An excellent article by Qaiser Bengali. It sums up all that we have already discussed at Gupshup. Explains why Nawaz is so obsessed about Ch. Iftikhar’s reinstatement even when the country is facing severe problems at the economic front and also Taliban insurgency.
DAWN.COM | Pakistan | Behind PML-N?s outrage
The PML-N has chosen to place the restoration of Iftikhar Chaudhry above the imperatives of a serious economic crisis and the security challenges facing the state of Pakistan, with insurgents striking in Punjab as well, including in the heart of Lahore. It was perplexing to find that hours after the terrorist attack on the Sri Lankan cricket team in Lahore – an event with international repercussions – Shahbaz Sharif addressed a press conference and continued to dwell upon the issue of restoration of the judiciary. This single-minded pursuit of a one-point agenda to the exclusion of all else merits a closer analysis and explanation.
The answers to the conundrum can perhaps be found in the arithmetic of electoral results. It is pertinent to note that, despite being billed as one of the two national parties with Nawaz Sharif as a national leader, the PML-N has emerged in the 2008 elections as a regional party representing Punjab and Hazara. The party has no representation whatsoever at either the national or provincial levels in Sindh and Balochistan or from the majority Pakhtun areas of the NWFP. That PML-N has been able to carry forth its current campaign only in northern Punjab cities underlines its geographically narrow political base.
PML-N’s jettisoning of the parliamentary route can, therefore, be attributed to the fact that it does not command the numbers in the National Assembly and in the Senate to be able to possess an effective say in national decision-making. The recent Senate election underscored the PML-N’s marginalisation, except in Punjab. Its coalition status government in Punjab did provide it with a tenuous hold therein. However, seasoned power brokers know that real power rests in Islamabad. And having been in power for most of the last 30 years, Nawaz Sharif is fully aware of this reality. Of course, the PML-N can wait for the next elections due in 2013 to improve its electoral fortunes, but appears to be unwilling to sit out of the corridors of power for that long. This may explain its current confrontational extra-parliamentary politics.

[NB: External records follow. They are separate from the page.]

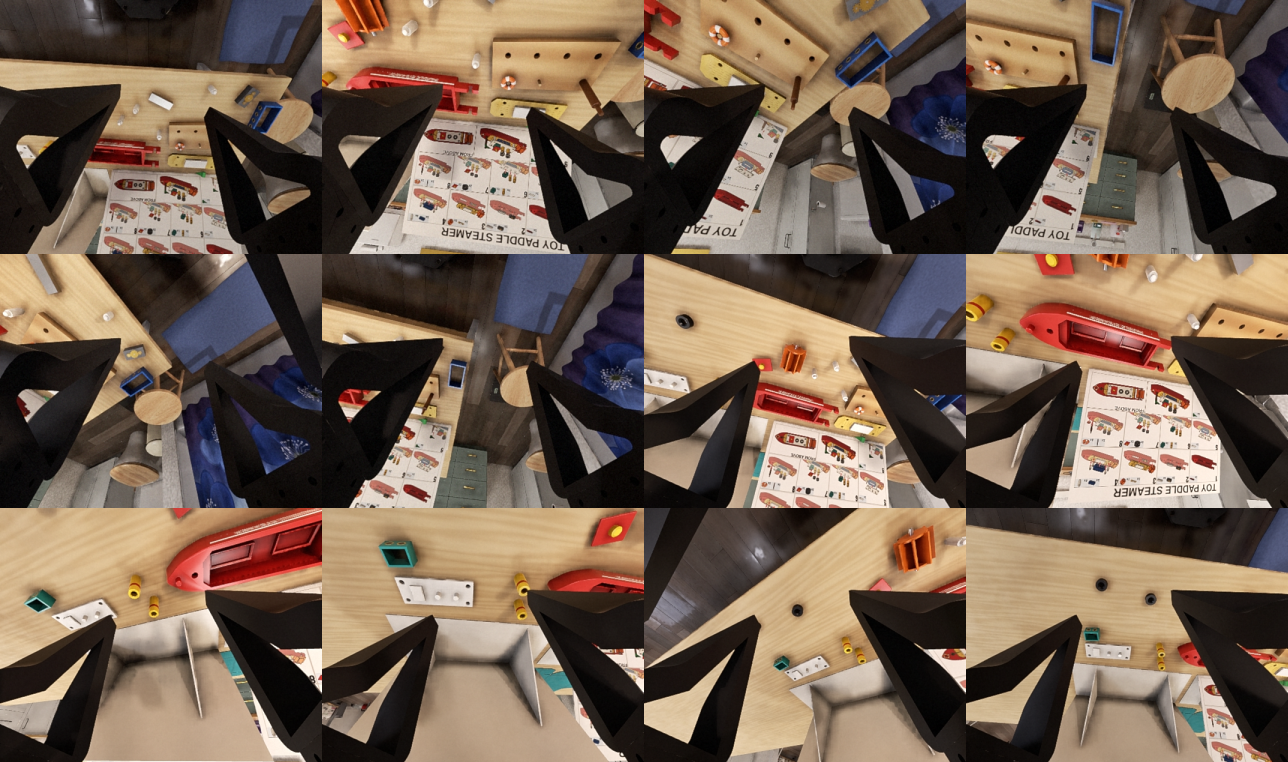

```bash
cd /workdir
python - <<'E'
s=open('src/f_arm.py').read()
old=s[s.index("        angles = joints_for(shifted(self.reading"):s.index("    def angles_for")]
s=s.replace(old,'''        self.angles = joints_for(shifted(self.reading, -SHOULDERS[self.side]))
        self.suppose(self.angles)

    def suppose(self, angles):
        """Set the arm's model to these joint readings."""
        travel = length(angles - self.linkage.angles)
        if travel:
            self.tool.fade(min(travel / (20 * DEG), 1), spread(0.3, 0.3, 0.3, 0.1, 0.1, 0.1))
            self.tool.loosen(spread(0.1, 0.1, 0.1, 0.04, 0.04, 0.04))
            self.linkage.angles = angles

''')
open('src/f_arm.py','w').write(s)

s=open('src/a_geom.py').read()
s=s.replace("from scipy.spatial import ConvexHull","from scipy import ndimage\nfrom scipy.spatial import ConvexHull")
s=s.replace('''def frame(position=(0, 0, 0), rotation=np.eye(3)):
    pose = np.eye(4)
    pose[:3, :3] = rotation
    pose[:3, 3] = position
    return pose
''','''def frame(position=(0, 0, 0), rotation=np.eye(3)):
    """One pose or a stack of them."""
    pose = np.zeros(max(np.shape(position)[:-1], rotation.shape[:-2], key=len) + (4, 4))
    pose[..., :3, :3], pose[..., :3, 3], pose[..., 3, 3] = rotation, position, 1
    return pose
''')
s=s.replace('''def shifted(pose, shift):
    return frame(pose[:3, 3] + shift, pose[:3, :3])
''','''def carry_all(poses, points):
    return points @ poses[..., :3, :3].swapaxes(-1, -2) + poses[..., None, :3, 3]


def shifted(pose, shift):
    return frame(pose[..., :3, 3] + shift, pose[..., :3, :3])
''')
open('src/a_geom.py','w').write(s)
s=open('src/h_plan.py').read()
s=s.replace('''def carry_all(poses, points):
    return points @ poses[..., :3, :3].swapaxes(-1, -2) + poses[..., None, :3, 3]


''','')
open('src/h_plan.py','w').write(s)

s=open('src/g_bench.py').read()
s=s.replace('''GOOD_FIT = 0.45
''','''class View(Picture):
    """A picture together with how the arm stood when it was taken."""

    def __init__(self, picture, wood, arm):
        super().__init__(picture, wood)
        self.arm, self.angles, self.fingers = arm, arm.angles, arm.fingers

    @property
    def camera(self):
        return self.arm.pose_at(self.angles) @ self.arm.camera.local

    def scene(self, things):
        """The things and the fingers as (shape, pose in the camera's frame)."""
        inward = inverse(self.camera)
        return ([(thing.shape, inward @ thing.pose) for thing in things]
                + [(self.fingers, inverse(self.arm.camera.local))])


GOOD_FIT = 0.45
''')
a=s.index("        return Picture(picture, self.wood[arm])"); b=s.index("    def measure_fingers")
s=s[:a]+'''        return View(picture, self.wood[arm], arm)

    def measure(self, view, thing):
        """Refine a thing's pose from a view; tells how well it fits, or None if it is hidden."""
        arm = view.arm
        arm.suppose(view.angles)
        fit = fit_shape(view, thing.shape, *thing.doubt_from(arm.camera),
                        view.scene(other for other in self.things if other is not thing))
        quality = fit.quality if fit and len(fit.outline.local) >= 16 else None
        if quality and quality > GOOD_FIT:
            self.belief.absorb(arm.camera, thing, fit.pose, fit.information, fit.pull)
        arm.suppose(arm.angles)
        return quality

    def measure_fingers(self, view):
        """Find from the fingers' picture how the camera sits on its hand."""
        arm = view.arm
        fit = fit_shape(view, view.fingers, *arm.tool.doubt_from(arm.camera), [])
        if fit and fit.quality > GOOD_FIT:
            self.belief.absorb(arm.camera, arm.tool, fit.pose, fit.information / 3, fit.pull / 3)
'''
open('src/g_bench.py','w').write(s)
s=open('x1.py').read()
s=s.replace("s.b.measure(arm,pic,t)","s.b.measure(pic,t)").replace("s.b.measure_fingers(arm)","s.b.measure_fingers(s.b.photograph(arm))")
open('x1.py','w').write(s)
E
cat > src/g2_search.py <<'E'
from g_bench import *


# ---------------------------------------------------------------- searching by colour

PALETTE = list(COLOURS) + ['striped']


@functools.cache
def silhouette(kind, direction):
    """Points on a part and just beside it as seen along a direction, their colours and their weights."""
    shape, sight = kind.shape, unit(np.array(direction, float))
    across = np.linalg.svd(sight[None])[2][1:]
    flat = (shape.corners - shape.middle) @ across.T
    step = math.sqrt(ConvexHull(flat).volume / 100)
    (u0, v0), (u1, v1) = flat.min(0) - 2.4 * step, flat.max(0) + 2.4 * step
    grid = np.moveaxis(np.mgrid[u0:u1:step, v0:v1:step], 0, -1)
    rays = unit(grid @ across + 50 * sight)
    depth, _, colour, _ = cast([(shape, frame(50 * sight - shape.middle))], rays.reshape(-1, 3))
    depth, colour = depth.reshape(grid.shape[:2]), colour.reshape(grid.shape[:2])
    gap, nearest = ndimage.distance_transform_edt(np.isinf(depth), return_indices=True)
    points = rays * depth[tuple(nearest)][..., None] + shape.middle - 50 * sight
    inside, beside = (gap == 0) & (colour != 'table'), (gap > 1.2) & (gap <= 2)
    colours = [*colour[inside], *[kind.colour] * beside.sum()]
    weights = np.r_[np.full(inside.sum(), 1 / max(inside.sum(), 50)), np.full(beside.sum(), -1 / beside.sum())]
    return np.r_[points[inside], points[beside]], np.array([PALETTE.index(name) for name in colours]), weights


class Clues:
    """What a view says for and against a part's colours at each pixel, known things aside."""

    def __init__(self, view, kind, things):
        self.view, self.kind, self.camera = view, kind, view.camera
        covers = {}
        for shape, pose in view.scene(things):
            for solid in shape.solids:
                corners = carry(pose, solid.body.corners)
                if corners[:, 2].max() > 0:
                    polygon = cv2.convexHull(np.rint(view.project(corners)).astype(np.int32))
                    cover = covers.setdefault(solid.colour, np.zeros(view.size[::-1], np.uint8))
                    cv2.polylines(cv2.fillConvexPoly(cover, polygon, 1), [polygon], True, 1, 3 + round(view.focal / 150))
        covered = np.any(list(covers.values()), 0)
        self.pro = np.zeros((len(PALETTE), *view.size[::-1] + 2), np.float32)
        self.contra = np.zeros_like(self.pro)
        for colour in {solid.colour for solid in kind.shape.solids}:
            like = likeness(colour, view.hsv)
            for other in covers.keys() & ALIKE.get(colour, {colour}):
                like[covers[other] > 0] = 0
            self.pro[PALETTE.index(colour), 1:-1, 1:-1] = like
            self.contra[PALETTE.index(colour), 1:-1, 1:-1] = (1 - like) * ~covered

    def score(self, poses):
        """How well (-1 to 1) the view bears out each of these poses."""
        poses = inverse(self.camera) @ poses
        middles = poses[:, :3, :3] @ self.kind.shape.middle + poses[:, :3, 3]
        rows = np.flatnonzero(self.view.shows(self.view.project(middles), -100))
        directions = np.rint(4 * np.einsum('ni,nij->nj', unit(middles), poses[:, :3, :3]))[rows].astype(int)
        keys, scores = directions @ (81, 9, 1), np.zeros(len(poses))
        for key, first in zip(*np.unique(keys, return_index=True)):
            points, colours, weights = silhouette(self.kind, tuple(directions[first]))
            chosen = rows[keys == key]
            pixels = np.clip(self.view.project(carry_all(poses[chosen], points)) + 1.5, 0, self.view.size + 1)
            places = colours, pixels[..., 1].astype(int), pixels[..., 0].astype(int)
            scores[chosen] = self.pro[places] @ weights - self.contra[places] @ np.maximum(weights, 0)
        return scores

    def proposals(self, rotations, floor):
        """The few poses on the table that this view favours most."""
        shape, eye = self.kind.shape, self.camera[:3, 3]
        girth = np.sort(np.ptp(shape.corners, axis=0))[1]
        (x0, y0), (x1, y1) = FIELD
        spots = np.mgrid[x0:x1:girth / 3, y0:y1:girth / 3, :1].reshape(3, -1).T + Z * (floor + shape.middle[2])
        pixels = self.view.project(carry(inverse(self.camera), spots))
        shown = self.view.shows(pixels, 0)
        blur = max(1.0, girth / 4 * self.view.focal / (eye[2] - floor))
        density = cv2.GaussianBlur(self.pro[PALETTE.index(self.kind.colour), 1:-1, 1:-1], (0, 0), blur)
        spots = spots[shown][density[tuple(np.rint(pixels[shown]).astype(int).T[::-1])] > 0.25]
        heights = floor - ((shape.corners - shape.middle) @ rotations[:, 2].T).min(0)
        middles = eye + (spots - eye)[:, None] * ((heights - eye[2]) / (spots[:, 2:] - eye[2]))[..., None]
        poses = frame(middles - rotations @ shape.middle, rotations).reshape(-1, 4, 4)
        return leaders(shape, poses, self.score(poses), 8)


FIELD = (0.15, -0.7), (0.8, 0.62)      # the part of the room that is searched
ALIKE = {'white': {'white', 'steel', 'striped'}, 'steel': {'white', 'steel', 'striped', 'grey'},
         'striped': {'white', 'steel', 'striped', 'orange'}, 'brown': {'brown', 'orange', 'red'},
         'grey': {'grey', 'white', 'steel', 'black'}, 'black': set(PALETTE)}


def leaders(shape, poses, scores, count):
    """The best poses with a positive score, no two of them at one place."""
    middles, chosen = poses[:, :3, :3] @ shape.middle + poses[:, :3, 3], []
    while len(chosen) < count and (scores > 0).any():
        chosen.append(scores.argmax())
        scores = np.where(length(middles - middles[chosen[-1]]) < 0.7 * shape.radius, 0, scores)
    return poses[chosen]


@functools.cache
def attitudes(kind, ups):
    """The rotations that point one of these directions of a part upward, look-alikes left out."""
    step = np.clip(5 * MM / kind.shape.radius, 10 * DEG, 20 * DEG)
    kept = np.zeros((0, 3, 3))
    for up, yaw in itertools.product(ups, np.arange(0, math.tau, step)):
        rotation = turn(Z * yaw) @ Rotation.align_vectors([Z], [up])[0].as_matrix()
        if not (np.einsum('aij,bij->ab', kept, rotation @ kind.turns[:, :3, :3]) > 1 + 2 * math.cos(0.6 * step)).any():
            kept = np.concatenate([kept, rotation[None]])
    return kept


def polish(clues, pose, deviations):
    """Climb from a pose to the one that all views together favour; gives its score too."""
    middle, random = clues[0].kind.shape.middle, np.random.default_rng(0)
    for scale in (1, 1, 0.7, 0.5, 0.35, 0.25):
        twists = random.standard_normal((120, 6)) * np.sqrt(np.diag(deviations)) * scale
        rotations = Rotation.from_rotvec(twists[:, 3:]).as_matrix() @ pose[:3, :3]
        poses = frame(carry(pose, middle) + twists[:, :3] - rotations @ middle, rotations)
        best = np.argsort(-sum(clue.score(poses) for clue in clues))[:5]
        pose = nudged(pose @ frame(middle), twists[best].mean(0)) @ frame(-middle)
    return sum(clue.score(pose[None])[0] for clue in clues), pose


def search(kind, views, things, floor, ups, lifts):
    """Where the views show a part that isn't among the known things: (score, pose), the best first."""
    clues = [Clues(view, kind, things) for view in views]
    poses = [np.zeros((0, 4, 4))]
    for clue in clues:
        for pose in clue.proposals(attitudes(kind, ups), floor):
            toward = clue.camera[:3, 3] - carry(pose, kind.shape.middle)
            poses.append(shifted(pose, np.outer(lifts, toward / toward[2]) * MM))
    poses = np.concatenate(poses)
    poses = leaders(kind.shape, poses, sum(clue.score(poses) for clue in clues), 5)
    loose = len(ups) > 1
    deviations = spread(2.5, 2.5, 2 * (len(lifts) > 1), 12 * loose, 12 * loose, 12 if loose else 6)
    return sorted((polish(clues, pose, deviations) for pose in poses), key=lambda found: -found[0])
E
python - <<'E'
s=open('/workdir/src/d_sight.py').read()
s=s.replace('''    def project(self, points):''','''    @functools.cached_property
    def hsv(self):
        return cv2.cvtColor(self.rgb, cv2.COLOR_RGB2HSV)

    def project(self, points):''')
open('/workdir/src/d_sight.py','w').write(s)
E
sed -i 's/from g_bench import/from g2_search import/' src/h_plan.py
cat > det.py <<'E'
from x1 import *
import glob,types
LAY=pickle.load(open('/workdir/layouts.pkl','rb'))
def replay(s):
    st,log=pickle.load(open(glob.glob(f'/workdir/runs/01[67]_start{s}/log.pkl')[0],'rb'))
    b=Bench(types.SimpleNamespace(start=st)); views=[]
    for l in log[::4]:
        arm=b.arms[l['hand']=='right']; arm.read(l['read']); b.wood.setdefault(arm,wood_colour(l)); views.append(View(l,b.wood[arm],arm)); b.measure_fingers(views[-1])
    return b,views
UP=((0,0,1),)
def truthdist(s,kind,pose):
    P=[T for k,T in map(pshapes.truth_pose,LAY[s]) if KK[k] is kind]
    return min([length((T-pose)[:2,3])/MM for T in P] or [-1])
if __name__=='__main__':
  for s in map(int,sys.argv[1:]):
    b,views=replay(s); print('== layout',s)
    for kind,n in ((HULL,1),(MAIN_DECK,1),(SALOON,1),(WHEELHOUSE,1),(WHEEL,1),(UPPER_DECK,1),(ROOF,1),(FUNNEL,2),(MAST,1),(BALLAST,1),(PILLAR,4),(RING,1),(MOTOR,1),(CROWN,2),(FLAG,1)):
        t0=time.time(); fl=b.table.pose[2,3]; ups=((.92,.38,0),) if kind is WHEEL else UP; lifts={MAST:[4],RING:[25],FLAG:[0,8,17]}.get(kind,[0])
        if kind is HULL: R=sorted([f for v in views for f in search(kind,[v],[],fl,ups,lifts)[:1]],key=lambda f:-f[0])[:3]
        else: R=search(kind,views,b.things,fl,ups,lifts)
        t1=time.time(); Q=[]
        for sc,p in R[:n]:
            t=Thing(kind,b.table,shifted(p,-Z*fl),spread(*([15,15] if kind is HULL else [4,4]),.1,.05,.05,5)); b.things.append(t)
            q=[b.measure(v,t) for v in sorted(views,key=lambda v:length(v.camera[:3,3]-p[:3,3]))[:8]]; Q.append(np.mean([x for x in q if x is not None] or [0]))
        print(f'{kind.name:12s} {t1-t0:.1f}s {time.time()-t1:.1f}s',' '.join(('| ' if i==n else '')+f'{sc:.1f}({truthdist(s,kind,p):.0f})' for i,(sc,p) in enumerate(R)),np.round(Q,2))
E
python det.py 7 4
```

The alleged unwillingness to remain in opposition for another four years also needs to be accounted for. Two explanations can be forwarded. One is that the Punjabi elite has held virtually absolute power since the military coup in 1977. However, the party configuration in parliament that the 2008 elections has thrown up has placed regional forces from Sindh, the NWFP and Balochistan in a decisive position and they are asserting their claims on state resources.
Resultantly, the Punjabi elite is no longer in a position to use its hitherto near-monopolistic influence in the federal government to sway resource-allocation decisions. And having thrown its weight behind the PML-N, it now finds itself on the wrong side of the power fence. Thus, its backing of the PML-N attempts to create centres of power outside parliament.
The other explanation for the PML-N’s alleged unwillingness to play the role of the parliamentary opposition for long can be found in the ideological composition of the PML-N and its allies. Many of the stalwarts of the PML-N have previously been affiliated with religious parties. These parties have now also allied themselves with the PML-N in the confrontation with the government in Islamabad. The PPP, ANP and MQM are perceived to be committed to a Pakistan that is free from religious bigotry. As such, the religious establishment too can be seen to be unwilling to tolerate, for the next four years, a government that is not only unsympathetic to their cause but is out to curb their influence. They do not want to risk seeing their gains since the Ziaul Haq days whittled away.
The battle lines are, therefore, drawn on two fronts. One divides the northern Punjab elite and the rest of the country; the other divides overt and covert proponents of varying degrees of religious theocracy and those who wish to see an enlightened society in the country. The present confrontation around Iftikhar Chaudhry’s reinstatement and the imposition of governor’s rule in Punjab, couched in moralistic terms, are mere symptoms of a deeper struggle for power and for control. Which way the conflict settles will decide the future of democracy in the country and of the country itself.